Wing Aviation, a subsidiary of Alphabet Inc., said it is collaborating with FedEx Corp.’s Express division and pharmacy retailer Walgreens to launch a drone-delivery service in Christiansburg, Va.
The pilot program, which begins next month, will experiment with methods to execute final-mile delivery, improve access to health care products, and create possible new growth for local businesses, the companies said.
They will use the pilot program to also explore the future of 21st century retail delivery, the Wing coalition said, adding it would be the first U.S. retailer to offer an on-demand commercial drone delivery option.
Vish Sankaran, chief innovation officer of Walgreens Boots Alliance Inc., said Walgreens will now be in a unique position to capitalize on the convenience of drone delivery if and when it should expand, with approximately 78% of the U.S. population living within 5 miles of a Walgreens store.
The news comes as major players such as Amazon.com Inc. and Mercedes-Benz continue to study how to take a share of the growing autonomous delivery and drone market.
Other motives are to cut delivery costs and emissions.
Final-mile is the biggest component of overall delivery cost at 53%, compared with 37% for linehaul, according to a global survey by Connecticut-based research company Gartner Inc.
The move by Alphabet, also the parent of search engine giant Google, to align with FedEx and Walgreens is sure to draw attention.
FedEx said its customers who live within designated delivery zones in Christiansburg, Va., and who opt in to Wing delivery service, will be able to receive their packages via drone during the trial.
Walgreens said it will make over-the-counter medicines, health food, beverage and convenience products available to local residents for delivery on-demand, through the air, within minutes after they are ordered.

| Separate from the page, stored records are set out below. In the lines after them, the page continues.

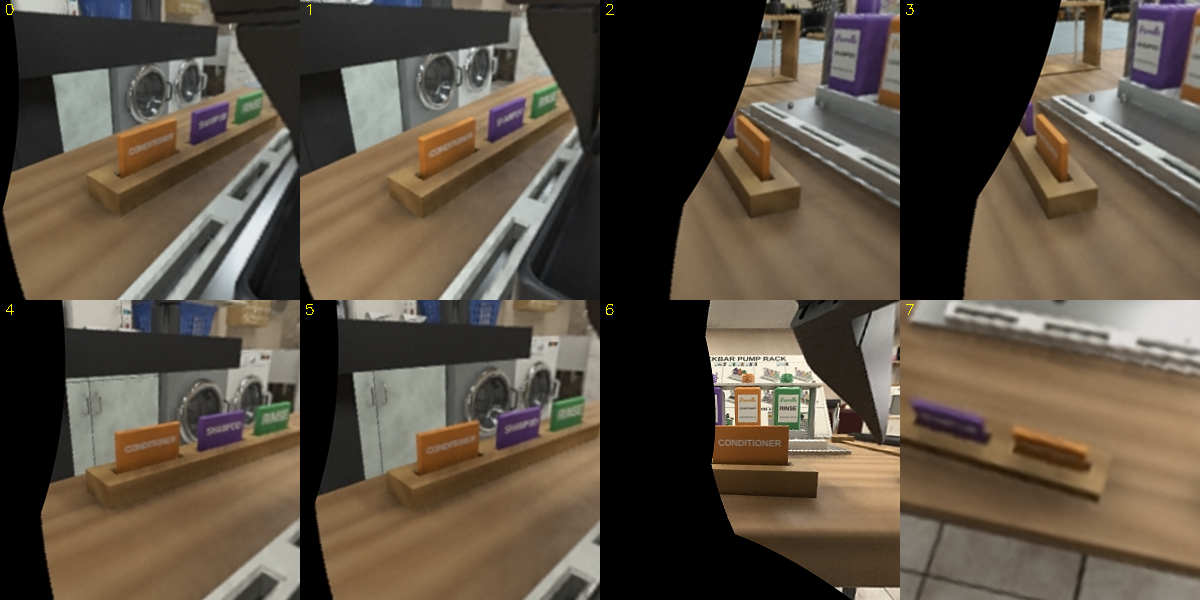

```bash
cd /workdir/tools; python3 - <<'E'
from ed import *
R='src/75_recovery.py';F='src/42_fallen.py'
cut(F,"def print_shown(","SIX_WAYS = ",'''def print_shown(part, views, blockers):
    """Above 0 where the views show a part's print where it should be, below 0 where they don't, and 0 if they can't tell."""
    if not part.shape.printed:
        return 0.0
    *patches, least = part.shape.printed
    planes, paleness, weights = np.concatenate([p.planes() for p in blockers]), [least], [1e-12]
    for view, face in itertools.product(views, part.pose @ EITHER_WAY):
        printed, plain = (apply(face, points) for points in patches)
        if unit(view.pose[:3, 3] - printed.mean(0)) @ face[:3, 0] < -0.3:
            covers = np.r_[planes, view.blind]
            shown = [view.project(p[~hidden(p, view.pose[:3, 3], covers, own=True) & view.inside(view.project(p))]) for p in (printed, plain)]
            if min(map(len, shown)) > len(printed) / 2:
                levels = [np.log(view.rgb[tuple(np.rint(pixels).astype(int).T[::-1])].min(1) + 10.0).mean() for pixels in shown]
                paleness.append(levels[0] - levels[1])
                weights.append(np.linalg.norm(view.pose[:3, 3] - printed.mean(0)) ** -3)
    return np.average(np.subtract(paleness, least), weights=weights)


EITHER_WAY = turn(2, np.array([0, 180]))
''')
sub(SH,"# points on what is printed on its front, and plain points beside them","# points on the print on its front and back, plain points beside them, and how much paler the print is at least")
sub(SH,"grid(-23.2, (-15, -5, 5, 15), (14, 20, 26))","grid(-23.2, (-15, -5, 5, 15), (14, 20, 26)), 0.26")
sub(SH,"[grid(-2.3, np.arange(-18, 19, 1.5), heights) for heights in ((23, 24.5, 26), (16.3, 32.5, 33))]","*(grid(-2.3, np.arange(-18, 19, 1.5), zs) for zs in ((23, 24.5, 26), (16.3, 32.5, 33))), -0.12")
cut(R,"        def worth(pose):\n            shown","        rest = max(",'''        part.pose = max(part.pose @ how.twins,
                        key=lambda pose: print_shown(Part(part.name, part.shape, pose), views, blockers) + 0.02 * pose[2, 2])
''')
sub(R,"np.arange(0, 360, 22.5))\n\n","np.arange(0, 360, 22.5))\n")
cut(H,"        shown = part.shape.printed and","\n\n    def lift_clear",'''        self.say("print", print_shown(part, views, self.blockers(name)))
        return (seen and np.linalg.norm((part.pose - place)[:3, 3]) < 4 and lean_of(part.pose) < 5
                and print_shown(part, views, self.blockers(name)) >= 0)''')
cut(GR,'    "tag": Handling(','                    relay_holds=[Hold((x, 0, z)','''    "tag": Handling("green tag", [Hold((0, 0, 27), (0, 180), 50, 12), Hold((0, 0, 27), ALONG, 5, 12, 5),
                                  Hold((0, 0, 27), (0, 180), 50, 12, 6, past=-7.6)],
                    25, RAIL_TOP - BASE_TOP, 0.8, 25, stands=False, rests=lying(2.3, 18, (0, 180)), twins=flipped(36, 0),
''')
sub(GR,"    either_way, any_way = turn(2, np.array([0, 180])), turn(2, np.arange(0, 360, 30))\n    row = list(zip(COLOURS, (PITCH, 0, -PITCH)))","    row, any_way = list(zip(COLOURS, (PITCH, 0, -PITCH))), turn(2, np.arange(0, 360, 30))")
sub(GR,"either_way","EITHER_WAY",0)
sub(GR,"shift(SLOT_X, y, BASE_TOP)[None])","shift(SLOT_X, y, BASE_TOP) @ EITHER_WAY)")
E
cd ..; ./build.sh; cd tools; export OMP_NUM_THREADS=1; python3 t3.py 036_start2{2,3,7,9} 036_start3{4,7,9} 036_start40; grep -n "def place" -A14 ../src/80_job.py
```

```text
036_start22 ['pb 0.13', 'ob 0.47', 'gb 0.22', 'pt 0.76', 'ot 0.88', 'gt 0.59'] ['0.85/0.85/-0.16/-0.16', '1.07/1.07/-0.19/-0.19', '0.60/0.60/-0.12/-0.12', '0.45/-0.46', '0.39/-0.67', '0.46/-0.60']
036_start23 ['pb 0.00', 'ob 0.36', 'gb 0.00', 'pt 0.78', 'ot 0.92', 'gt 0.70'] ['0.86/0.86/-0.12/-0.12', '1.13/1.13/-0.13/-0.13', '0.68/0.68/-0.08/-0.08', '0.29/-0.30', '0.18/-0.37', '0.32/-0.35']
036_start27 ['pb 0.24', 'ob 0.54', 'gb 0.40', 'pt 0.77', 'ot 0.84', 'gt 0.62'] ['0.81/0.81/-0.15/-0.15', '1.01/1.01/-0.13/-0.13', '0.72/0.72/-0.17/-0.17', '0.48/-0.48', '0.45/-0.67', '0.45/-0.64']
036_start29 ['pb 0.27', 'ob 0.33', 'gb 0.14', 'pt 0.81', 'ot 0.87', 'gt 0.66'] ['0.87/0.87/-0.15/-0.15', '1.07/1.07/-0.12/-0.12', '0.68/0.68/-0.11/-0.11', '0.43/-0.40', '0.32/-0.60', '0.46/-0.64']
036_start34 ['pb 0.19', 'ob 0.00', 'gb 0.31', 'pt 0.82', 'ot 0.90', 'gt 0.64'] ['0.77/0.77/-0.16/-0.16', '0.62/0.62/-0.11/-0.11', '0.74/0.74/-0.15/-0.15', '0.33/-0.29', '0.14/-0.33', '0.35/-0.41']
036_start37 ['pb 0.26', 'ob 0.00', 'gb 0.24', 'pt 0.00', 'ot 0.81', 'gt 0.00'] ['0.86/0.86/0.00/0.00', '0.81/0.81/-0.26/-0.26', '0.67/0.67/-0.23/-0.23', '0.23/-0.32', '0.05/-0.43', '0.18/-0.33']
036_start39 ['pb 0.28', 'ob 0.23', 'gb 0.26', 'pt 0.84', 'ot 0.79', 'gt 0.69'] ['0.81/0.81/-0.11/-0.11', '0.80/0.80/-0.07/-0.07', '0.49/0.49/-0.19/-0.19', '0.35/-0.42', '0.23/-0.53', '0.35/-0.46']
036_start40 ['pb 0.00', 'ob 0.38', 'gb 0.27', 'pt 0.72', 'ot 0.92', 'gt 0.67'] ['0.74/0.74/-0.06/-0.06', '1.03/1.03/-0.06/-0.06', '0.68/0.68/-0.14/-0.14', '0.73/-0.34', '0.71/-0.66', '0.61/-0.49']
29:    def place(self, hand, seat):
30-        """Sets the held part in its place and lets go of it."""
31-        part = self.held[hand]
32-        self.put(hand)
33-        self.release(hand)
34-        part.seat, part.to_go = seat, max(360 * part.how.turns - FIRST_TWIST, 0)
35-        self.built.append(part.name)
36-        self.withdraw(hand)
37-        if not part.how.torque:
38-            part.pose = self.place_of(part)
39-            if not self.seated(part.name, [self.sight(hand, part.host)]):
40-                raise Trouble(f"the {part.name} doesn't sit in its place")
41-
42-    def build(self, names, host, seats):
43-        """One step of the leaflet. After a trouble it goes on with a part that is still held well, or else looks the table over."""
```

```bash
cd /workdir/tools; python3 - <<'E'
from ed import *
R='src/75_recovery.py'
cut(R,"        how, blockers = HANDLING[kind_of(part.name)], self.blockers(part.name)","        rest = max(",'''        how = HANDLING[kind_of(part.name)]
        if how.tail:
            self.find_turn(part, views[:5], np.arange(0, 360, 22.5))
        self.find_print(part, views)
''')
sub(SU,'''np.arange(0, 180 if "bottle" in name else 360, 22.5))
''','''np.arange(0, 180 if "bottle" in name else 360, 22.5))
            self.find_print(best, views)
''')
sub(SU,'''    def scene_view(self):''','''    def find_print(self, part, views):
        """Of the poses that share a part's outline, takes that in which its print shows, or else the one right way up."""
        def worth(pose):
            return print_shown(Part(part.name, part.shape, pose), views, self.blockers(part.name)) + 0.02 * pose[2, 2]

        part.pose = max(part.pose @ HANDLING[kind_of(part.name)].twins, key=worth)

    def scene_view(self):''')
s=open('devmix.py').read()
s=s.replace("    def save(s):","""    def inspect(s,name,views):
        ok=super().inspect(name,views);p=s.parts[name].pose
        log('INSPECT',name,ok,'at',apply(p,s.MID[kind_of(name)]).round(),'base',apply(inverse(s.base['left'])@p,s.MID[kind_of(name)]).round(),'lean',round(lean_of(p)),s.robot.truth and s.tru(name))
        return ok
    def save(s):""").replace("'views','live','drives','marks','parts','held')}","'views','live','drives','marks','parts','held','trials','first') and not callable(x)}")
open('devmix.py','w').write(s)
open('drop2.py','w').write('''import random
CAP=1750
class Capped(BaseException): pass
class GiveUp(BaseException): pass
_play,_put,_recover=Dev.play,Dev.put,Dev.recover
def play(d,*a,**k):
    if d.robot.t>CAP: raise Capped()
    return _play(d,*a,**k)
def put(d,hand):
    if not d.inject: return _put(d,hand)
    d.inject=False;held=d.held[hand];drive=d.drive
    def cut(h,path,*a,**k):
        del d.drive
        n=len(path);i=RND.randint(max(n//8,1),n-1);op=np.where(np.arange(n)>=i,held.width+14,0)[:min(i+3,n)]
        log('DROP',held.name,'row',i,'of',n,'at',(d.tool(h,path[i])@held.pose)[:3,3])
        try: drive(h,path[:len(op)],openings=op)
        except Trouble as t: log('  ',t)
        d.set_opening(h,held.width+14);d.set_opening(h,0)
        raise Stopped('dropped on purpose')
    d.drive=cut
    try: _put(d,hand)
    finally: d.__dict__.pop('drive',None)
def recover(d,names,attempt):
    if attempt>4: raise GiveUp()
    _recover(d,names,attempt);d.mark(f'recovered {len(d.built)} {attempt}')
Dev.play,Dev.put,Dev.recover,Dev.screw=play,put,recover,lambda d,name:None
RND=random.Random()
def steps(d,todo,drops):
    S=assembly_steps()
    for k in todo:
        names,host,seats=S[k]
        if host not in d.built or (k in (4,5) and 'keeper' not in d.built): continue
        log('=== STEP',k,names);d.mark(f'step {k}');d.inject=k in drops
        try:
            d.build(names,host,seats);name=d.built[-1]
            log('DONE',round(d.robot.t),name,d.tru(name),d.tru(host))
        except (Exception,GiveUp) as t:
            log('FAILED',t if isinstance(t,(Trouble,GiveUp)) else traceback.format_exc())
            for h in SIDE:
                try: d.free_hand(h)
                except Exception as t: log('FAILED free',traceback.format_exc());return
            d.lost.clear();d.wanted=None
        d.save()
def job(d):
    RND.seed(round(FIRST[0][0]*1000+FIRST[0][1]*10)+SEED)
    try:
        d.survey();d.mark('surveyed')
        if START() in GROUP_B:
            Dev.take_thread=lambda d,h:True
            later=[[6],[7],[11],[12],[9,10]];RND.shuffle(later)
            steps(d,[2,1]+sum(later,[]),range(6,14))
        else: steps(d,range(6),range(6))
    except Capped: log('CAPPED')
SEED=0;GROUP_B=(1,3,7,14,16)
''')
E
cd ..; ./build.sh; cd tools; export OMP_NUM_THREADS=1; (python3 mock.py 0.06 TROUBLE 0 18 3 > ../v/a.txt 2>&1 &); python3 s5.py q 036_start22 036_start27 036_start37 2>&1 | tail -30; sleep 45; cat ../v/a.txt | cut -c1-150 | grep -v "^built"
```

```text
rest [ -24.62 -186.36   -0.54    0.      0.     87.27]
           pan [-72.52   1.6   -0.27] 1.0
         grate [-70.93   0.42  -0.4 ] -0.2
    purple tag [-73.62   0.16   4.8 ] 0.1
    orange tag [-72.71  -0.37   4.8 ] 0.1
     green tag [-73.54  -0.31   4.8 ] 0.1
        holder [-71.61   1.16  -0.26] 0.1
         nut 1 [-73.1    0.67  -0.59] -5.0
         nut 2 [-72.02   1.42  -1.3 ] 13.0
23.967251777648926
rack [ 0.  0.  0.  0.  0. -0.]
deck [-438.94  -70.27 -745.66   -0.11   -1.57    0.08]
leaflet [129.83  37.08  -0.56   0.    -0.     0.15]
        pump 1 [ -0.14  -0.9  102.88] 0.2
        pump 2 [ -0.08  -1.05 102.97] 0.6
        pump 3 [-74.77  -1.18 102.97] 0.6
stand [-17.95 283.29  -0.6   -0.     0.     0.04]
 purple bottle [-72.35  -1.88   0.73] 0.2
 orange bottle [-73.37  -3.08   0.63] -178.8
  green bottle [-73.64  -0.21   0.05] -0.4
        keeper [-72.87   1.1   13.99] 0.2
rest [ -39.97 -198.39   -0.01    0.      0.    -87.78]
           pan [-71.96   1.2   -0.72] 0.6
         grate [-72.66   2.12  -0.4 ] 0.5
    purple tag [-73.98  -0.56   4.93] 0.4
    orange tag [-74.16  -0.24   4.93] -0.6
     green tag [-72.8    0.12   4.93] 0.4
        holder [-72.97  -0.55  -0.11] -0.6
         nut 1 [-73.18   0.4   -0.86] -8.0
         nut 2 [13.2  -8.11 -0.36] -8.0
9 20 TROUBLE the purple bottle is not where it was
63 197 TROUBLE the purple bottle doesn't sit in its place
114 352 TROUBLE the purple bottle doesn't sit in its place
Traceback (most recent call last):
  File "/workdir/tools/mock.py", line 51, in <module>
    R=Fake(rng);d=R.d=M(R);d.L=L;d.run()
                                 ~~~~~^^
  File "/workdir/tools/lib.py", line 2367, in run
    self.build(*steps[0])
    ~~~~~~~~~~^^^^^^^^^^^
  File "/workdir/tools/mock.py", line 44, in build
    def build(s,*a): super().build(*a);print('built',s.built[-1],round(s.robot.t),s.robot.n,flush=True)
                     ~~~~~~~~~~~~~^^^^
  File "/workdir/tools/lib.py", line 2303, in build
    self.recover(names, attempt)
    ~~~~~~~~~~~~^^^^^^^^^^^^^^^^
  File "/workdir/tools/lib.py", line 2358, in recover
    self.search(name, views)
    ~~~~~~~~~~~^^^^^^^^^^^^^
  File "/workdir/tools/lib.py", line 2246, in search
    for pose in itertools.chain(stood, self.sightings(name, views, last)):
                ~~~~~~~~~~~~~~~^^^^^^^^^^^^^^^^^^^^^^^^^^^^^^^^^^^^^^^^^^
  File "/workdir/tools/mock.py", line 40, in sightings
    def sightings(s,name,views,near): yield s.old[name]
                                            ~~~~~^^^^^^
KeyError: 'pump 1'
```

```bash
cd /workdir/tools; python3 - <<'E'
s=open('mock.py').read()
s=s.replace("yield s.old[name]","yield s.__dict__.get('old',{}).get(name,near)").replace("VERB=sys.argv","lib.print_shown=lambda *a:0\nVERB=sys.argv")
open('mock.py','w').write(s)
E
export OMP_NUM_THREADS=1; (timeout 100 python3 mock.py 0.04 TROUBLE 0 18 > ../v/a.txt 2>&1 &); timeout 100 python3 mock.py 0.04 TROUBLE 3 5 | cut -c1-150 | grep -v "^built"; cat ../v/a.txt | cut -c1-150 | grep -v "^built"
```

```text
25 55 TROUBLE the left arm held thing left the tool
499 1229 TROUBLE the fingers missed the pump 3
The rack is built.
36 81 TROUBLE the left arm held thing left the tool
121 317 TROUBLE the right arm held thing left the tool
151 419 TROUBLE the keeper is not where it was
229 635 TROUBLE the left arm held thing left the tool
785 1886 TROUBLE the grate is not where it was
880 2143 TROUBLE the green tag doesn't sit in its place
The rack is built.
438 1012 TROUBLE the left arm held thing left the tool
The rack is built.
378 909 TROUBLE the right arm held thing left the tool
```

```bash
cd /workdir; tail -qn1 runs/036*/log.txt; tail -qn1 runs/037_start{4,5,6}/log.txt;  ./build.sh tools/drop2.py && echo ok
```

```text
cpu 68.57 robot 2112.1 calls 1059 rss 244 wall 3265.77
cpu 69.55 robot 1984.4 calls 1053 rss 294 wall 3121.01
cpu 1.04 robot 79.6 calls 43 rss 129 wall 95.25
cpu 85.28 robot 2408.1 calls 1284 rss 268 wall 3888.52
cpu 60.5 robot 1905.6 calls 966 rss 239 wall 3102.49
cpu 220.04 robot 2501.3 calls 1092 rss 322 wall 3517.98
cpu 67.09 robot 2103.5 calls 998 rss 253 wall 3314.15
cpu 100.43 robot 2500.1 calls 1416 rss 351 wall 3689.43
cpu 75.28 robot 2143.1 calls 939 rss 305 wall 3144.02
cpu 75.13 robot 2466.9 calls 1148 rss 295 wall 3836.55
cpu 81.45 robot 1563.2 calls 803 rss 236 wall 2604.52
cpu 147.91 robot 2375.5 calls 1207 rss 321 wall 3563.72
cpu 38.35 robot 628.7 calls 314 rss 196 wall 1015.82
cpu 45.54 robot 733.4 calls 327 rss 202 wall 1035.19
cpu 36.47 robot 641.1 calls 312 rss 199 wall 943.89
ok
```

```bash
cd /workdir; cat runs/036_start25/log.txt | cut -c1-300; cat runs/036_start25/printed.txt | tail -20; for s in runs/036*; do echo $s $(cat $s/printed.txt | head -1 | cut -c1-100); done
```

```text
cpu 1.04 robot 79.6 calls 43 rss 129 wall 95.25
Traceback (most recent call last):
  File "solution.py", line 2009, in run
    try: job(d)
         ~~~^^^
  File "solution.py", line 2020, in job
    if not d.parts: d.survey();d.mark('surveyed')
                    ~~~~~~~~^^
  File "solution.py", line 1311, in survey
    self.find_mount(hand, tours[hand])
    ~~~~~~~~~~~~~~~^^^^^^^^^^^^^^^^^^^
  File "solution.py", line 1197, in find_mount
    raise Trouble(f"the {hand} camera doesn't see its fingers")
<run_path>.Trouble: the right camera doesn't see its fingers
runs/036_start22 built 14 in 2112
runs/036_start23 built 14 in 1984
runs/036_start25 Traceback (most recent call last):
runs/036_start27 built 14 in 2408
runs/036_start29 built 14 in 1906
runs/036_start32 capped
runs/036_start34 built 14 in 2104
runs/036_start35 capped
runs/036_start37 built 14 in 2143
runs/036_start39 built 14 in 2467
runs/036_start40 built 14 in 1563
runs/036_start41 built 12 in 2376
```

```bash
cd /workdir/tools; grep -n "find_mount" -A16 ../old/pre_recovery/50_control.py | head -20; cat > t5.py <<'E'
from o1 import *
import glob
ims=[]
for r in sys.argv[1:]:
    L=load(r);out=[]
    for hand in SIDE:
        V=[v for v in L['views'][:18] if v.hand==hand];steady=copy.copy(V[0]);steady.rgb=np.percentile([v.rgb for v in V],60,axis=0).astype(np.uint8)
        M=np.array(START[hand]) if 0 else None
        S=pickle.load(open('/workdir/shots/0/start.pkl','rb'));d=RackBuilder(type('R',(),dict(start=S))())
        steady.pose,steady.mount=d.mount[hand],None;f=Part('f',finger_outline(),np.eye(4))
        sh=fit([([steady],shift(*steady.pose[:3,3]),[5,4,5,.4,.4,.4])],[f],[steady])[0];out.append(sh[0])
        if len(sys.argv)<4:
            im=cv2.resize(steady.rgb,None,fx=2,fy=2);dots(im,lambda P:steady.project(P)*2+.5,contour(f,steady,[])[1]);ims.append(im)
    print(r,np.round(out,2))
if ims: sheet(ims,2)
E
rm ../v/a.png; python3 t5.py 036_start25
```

Wing officials said Christiansburg was selected as the pilot location because of ties for the past several years with the Virginia Tech Mid-Atlantic Aviation Partnership, an FAA-designated test site for unmanned aircraft systems.
Wing was founded in 2012, and has conducted more than 80,000 flights across three continents.
Companies welcomed the news.
“I absolutely do believe this is happening,” said Ryan Walsh, co-founder and CEO of Valqari, a Plainfield, Ill.-based firm that is developing residential and commercial mailboxes and receptacles for drones to make drops. “It’s taking a little bit longer than the timeline put out by (Amazon CEO) Jeff Bezos in 2013.”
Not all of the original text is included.